Dans un embrouillamini de conversations, un soir, Jacques avait lancé à sa sœur, qui se plaignait de ne pas avoir de vie, de ne jamais pouvoir s’arrêter, de n’avoir jamais une minute à elle, comme tout le monde, qu’on pourrait lui donner une pause en gardant ses enfants de temps en temps. J’ai le souvenir d’avoir ressenti une forte douleur à la poitrine en entendant sa proposition. Jacinthe, devenue mère par choix, au début de la quarantaine – elle trouvait absurde de gâcher sa jeunesse à élever des enfants avant ça –, avait désormais deux jeunes monstres à qui on n’interdisait jamais rien, qui n’avaient aucun respect des choses, des gens, qui n’avaient jamais attendu pour obtenir quoi que ce soit et qui ne voyaient pas l’utilité de se montrer agréables. Leur statut de dieux incontestés semblait les exempter des règlements et des conséquences qui allaient de pair avec leurs transgressions. Jacinthe n’a pas attendu qu’on confirme la faisabilité de l’affaire: elle s’est pointée, le mercredi suivant, avec un sac bien garni pour la longue soirée des petits. Pour elle: yoga chaud et petit souper avec ses amies dans un pub branché.
Même en l’absence du renouvellement de l’offre, elle s’est pointée tous les mercredis suivants, yoga ou pas,
Comme elle était sur la ligne de front quand j’ai lancé ma bombe Facebook, Jacinthe a cru sage de ne pas se pointer le premier mercredi. Sa mère lui avait sûrement enjoint, au nom du Dieu qui m’avait mariée, de ne pas laisser ses enfants à une hystérique qui sabotait les rencontres familiales. Les grands-parents ne les gardaient jamais, ils n’avaient plus la force de courir après eux et de les décrocher des rideaux. La semaine suivante, en se foutant royalement de l’état dans lequel je me trouvais, elle s’est pointée chez moi, à l’heure habituelle, juste avant le repas, bien sûr, avec son sac bien chargé pour les soirées qui s’étirent.

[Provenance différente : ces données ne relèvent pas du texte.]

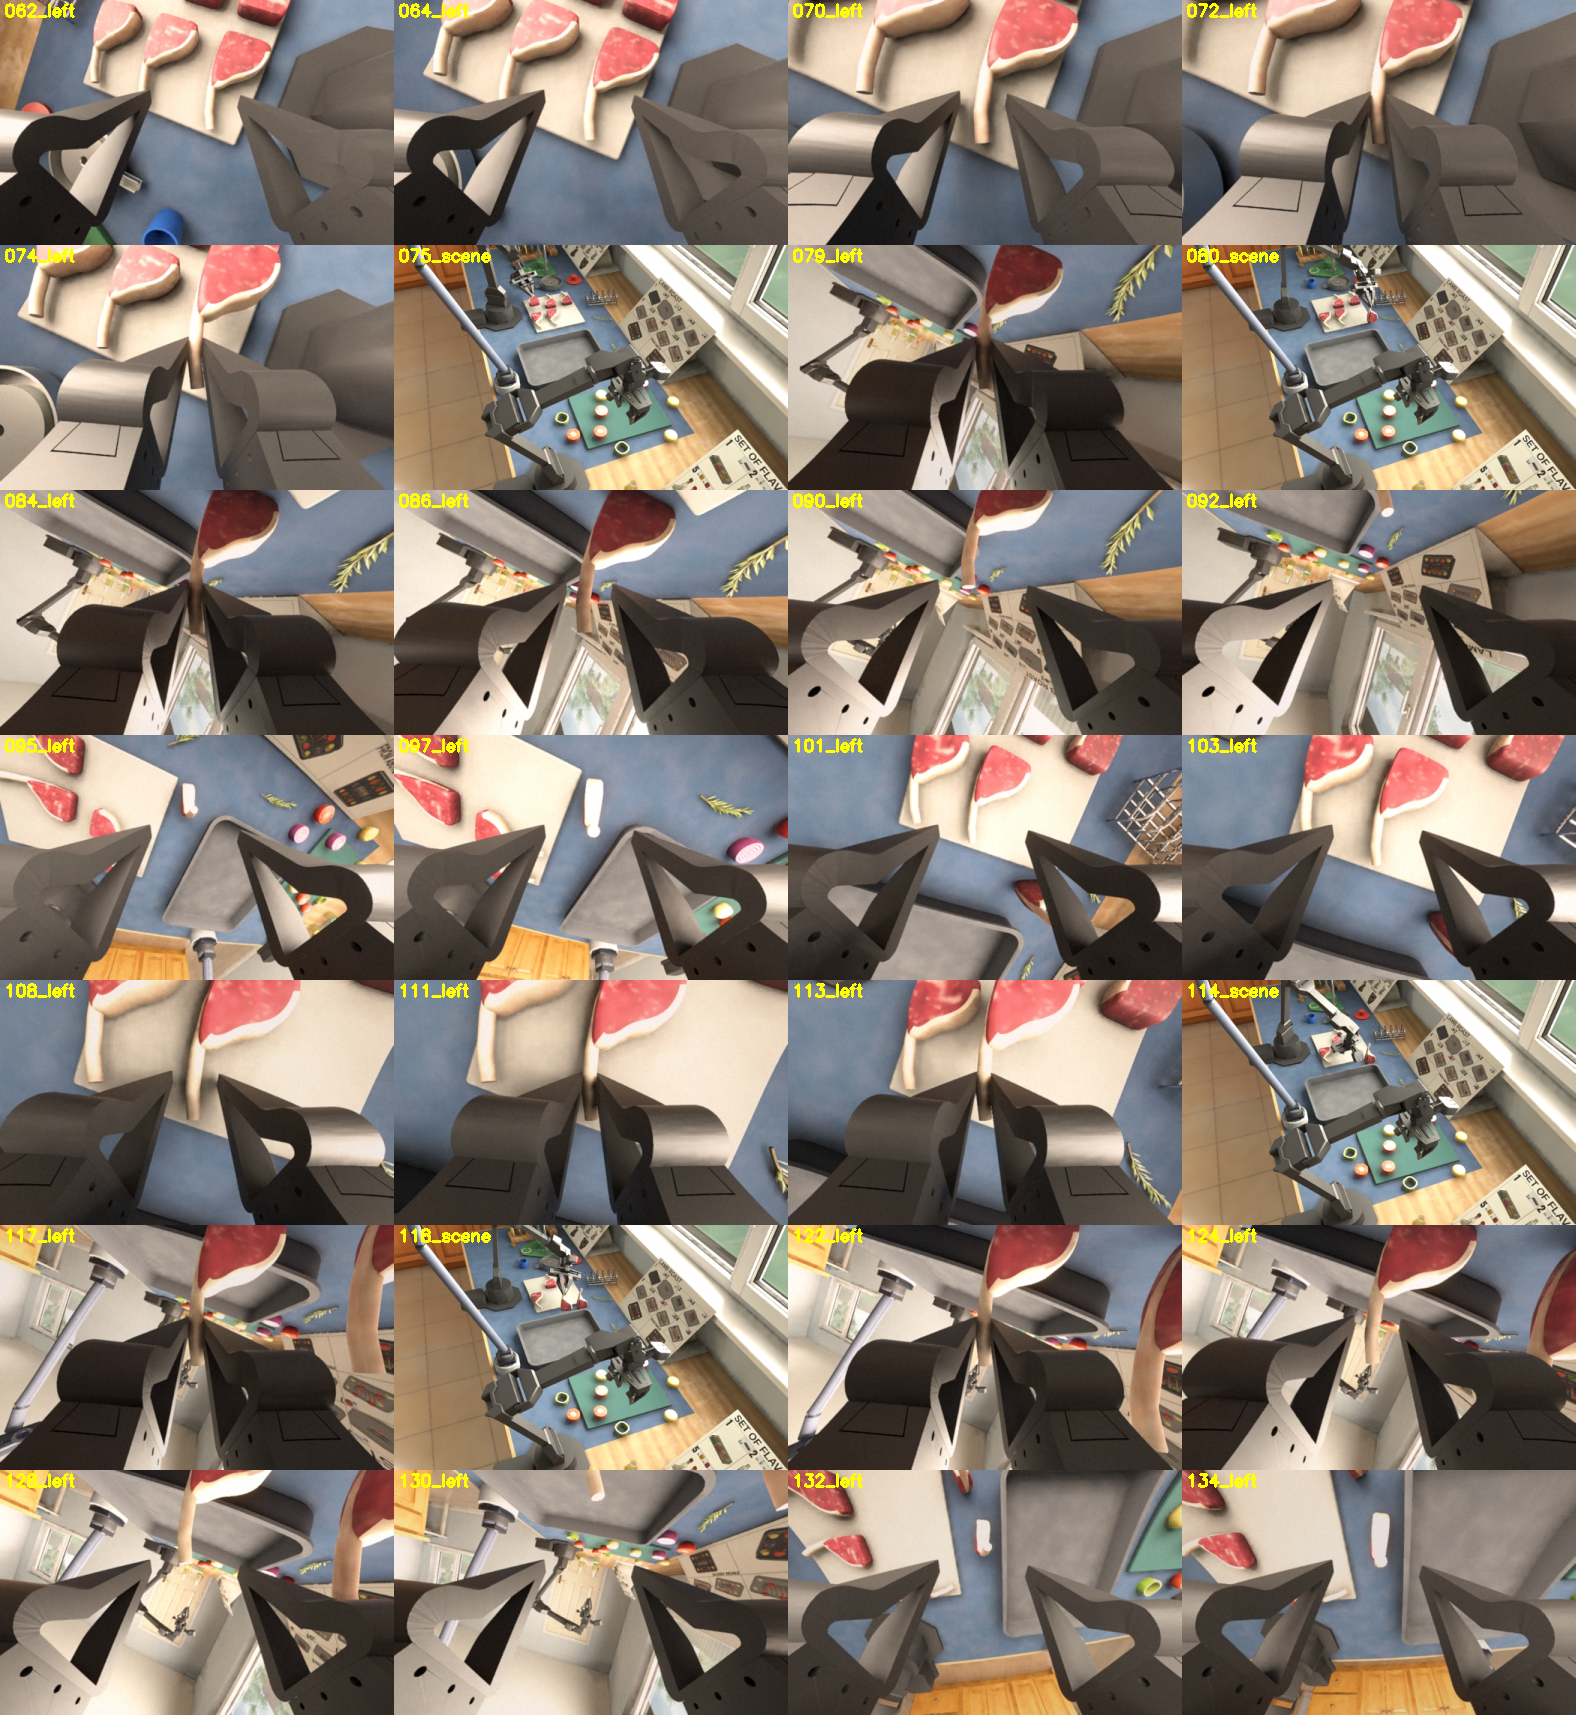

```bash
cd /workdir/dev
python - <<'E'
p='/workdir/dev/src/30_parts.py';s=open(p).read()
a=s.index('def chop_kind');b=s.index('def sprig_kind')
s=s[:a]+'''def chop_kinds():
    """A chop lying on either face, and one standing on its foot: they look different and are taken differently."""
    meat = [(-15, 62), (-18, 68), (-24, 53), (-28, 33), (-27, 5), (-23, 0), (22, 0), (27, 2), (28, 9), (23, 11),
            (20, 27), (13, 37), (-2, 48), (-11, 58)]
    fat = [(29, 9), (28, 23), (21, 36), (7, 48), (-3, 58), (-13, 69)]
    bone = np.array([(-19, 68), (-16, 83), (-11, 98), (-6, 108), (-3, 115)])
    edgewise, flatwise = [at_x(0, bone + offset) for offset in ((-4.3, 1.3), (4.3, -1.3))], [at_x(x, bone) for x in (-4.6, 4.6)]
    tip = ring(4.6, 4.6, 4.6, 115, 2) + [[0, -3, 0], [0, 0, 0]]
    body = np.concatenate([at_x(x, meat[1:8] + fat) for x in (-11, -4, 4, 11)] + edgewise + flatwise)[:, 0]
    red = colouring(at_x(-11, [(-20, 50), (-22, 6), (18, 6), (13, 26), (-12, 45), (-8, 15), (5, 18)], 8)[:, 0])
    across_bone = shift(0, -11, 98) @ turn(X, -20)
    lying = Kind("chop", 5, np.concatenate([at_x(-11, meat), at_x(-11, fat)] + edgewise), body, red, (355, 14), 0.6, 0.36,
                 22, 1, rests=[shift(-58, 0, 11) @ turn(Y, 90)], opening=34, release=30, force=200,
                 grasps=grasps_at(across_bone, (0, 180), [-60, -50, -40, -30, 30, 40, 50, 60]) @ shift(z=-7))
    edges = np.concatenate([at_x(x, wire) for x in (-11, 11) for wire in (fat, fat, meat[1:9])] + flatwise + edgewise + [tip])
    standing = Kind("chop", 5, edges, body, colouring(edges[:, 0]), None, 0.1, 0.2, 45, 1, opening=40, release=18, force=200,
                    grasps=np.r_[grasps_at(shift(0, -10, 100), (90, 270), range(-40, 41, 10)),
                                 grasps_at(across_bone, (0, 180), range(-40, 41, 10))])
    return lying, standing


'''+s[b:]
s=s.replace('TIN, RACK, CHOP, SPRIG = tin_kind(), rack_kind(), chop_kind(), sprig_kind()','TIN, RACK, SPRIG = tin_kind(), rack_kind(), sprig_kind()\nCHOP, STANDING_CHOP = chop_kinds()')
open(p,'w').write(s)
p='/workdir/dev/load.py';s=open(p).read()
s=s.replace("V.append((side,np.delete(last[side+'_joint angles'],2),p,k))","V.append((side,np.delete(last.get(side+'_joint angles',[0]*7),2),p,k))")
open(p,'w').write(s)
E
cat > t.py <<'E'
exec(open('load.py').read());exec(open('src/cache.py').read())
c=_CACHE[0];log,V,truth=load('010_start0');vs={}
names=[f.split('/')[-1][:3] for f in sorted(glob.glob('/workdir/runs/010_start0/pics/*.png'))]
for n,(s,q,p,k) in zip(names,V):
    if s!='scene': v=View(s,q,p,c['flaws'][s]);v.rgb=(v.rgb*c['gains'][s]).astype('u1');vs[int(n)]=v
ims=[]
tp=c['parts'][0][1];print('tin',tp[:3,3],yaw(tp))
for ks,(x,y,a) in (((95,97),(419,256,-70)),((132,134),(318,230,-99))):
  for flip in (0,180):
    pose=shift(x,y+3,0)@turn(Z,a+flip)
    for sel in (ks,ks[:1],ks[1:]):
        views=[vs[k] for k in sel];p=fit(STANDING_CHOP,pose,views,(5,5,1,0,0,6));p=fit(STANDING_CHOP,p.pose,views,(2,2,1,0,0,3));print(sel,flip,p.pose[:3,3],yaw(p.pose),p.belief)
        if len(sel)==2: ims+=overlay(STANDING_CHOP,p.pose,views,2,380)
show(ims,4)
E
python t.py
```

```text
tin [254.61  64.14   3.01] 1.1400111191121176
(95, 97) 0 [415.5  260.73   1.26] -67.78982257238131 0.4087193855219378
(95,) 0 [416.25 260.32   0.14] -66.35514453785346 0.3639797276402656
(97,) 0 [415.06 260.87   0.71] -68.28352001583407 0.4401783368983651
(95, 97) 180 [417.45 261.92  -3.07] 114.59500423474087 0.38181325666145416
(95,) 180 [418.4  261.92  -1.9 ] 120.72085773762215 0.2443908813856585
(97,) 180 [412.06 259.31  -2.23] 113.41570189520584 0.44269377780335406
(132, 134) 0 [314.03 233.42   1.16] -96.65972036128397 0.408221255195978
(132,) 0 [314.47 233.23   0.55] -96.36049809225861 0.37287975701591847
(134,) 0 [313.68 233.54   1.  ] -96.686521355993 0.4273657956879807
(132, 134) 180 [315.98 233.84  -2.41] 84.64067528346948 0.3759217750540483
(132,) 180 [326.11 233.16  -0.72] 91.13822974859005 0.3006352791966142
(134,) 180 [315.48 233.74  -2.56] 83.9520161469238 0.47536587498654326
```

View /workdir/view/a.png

Elle a sonné plusieurs coups d’un doigt enragé, et fondu de bonheur en me voyant ouvrir.
«Ah! Mon Dieu! J’ai eu peur que tu sois pas là. Merci, mon Dieu! LES GARS, ARRÊTEZ DE COURIR PARTOUT, VENEZ ICI, MATANTE DIANE EST LÀ!
— Mais matante Diane est pas ben ben d’humeur à garder aujourd’hui. Avec la patience que j’ai, je risque plus de les étriper qu’autre chose.
— Tu dois quand même commencer à aller mieux, là?
— Non, pas vraiment.
— Pourtant, t’as l’air en forme.
— C’est trompeur.
— OK. Je comprends. Regarde: je fais mon cours, après je prends juste une petite entrée avec les filles, pis je reviens tout de suite. Je resterai même pas pour la soirée.
— Non, pas aujourd’hui, Jacinthe, désolée. Je serai pas capable. T’aurais dû appeler avant.
— Mais j’ai appelé cinquante fois! Tu répondais pas!
— Parce que j’ai pas envie de parler ni d’avoir de visite.
— Bon, OK, c’est plate, ça, c’est vraiment plate. Moi qui étais toute contente d’avoir enfin une soirée à moi, un peu de temps. Des fois, je me demande comment je fais pour pas virer folle. Je cours, je cours, du matin au soir… pis Georges qui est jamais là…
— Ben oui, je comprends, j’suis passée par là, j’ai eu trois enfants, moi. Sauf que j’avais pas de matante pour me les garder toutes les semaines, les miens. Personne s’est jamais offert…
— Je trouve ça vraiment plate que ce soient les enfants qui paient pour votre séparation. Pour eux autres aussi, c’est leur moment de la semaine.
— Mais va voir ton frère! Y est encore en vie, ton frère!»
Elle m’a fait une formidable face de bœuf qui la faisait ressembler à sa mère.
«Bon, pas le choix, on va sauter un autre cours. Avoir su, je me serais pas ruée aussi de bonne heure pour aller les chercher. Super! Pis moi qui ai rien pour souper… OK, LES GARS, ON S’EN VA, MATANTE FILE PAS!
— J’espère que tu vas te trouver quelqu’un de fiable pour garder.
— Quelqu’un de fiable…
— Oui, je pense que j’ai assez donné.